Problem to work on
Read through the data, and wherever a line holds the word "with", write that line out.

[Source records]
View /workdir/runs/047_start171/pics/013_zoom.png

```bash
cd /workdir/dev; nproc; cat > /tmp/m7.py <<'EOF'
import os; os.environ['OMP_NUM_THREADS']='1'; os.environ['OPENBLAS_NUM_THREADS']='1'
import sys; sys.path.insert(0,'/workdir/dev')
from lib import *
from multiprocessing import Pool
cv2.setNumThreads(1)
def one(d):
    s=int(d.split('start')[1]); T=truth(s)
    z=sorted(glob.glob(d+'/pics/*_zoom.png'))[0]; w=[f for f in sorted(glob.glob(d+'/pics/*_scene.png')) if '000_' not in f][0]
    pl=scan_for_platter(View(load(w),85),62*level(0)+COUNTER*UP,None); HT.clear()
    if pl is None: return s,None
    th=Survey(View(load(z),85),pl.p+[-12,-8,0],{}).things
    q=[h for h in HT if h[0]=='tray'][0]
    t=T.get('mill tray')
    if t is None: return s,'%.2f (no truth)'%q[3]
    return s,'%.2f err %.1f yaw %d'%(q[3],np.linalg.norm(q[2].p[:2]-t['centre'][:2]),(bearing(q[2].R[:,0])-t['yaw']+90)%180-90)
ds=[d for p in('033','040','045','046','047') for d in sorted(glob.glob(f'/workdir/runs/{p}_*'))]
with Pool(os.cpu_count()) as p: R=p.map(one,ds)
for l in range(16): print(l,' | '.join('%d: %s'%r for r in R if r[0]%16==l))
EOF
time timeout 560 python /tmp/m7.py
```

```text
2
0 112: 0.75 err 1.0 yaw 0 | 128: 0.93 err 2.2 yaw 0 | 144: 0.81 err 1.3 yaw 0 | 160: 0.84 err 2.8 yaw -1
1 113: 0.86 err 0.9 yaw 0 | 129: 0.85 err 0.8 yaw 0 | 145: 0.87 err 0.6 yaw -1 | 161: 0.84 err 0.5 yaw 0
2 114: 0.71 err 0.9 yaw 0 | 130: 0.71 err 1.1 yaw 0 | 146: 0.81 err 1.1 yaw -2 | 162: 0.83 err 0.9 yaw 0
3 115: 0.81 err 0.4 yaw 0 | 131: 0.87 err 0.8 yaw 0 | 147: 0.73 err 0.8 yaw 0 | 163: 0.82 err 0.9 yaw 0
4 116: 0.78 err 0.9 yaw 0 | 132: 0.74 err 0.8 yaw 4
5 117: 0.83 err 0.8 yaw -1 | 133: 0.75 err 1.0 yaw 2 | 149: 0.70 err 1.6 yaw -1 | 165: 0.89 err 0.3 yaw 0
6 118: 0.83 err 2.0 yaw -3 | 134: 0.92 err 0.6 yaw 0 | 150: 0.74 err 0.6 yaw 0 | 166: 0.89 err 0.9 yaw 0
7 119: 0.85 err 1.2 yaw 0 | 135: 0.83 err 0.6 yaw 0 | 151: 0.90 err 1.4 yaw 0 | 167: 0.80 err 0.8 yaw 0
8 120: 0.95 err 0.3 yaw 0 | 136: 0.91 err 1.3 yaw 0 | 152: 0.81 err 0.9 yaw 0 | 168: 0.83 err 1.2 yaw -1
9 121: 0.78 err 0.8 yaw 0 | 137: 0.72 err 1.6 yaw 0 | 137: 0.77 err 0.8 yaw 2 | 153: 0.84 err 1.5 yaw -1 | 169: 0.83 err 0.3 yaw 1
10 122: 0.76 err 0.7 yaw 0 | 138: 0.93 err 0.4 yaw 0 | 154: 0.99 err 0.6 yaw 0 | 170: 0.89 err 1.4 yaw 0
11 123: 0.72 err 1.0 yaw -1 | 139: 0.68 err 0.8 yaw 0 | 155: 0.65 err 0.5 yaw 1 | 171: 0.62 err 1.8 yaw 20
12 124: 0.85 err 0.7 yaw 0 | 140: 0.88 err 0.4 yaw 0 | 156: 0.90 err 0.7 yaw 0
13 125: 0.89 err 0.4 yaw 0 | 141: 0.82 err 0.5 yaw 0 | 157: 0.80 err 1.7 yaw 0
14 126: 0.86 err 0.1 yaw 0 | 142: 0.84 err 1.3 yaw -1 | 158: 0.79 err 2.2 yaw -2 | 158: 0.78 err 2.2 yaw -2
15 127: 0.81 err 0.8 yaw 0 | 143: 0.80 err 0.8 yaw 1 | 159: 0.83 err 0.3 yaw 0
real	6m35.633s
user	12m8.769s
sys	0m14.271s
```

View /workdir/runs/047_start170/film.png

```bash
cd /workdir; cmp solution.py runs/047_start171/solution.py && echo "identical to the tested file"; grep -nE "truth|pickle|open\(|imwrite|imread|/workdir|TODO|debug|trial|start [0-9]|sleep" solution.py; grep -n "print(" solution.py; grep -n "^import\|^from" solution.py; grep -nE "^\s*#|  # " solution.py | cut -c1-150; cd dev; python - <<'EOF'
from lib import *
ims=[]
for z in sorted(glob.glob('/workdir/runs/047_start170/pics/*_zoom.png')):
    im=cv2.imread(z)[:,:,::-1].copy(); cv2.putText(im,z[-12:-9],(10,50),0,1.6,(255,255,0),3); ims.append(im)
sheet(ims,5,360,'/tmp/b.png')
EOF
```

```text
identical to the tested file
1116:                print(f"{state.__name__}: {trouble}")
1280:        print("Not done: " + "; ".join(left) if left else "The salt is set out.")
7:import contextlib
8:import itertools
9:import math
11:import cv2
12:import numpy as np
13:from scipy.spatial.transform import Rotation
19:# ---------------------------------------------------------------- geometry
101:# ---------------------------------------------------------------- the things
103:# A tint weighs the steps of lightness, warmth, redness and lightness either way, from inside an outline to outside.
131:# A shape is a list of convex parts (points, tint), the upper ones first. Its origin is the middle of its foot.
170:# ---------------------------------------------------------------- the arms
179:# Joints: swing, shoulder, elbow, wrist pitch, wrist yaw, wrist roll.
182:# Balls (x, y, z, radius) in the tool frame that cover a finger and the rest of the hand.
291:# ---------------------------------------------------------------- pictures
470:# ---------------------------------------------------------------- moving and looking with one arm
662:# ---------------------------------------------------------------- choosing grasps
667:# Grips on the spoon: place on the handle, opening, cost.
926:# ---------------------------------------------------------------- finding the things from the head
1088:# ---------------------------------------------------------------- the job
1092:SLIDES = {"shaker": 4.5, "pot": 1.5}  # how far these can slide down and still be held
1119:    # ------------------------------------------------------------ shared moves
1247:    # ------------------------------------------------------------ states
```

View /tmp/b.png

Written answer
with Pool(os.cpu_count()) as p: R=p.map(one,ds)
470:# ---------------------------------------------------------------- moving and looking with one arm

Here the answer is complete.